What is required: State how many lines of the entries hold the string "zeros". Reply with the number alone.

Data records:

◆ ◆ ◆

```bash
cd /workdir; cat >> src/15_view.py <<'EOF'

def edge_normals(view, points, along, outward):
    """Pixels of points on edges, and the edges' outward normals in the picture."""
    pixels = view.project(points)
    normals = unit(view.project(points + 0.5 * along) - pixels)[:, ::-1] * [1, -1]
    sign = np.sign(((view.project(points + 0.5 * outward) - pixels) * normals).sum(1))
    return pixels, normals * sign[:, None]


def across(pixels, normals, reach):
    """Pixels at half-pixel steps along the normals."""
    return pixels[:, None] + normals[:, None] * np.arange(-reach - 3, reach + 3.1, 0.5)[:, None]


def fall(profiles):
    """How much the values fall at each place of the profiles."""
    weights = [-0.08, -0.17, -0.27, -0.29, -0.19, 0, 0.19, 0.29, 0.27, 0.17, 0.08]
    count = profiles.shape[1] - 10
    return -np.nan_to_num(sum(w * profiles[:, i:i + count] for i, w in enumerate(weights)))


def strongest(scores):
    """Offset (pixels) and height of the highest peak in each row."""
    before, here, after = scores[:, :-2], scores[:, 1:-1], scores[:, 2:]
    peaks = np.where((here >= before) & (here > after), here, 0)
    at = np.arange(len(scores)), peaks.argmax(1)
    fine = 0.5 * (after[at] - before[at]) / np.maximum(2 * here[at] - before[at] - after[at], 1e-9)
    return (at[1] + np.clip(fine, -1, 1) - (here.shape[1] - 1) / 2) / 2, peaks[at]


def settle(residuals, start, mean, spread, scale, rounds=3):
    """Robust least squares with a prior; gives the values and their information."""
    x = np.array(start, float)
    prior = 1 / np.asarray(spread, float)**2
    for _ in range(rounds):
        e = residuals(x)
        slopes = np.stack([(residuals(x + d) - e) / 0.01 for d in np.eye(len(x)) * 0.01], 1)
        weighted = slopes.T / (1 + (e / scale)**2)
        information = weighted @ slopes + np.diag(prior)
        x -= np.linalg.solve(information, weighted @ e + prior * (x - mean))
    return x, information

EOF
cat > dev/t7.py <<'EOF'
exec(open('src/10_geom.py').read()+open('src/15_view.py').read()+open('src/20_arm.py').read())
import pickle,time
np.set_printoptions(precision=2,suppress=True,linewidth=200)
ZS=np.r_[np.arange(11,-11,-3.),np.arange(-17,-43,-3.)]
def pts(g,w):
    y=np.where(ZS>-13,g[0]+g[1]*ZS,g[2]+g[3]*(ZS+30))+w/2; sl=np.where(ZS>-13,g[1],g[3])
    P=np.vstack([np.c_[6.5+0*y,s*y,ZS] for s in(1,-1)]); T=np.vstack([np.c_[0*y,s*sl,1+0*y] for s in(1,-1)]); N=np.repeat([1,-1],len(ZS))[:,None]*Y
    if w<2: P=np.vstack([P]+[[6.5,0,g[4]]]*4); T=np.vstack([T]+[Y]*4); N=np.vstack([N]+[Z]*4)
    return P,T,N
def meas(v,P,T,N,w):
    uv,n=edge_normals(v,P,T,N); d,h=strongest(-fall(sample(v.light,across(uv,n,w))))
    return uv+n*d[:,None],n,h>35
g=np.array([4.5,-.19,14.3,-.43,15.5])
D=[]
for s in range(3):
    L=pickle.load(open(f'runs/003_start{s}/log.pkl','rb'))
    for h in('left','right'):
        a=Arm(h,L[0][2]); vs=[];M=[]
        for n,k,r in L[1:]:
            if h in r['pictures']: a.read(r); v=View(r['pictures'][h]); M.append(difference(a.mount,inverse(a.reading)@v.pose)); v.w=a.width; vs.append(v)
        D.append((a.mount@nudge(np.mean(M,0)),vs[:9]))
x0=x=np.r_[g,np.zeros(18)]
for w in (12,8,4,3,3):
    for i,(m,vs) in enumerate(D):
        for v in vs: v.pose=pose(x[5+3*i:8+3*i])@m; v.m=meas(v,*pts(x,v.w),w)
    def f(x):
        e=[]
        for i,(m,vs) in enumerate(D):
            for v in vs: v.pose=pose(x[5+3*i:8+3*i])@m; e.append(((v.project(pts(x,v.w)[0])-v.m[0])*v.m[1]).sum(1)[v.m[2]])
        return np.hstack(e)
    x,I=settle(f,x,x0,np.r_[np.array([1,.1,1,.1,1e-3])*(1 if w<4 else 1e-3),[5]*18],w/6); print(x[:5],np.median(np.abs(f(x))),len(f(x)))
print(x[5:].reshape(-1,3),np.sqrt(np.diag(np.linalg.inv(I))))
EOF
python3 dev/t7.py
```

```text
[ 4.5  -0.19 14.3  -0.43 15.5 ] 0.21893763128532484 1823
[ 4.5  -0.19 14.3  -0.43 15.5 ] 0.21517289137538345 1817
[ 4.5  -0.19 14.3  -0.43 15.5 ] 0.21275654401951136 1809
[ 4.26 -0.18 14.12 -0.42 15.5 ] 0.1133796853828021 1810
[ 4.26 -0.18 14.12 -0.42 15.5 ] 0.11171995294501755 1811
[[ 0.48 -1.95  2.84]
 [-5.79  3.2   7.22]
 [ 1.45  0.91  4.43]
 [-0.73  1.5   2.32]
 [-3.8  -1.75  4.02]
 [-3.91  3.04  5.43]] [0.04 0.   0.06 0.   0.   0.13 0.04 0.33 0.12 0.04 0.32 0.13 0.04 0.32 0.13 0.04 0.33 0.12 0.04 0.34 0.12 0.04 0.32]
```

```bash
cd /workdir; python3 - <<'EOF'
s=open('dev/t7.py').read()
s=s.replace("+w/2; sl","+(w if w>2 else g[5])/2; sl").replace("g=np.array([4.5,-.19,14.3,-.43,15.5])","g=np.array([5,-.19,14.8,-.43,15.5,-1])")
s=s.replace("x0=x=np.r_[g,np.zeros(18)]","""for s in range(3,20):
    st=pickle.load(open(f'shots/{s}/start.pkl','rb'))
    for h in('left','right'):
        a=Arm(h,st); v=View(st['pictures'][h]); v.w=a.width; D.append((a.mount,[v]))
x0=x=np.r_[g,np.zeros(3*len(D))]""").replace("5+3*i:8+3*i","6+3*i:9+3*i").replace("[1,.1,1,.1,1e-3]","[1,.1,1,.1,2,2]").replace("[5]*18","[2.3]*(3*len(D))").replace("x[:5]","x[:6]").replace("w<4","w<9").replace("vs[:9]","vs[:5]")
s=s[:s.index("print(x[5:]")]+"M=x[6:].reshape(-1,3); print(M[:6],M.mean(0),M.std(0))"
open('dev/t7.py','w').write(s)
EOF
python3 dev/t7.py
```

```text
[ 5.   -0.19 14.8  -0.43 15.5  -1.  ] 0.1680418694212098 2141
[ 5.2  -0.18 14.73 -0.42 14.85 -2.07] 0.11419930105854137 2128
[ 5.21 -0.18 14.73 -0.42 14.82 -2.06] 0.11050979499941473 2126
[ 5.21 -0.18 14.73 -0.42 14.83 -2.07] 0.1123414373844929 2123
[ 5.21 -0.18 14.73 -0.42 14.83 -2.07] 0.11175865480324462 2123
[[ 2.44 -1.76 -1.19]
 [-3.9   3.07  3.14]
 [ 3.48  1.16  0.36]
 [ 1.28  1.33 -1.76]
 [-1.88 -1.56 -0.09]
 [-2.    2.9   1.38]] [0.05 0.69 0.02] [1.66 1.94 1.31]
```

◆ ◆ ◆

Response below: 3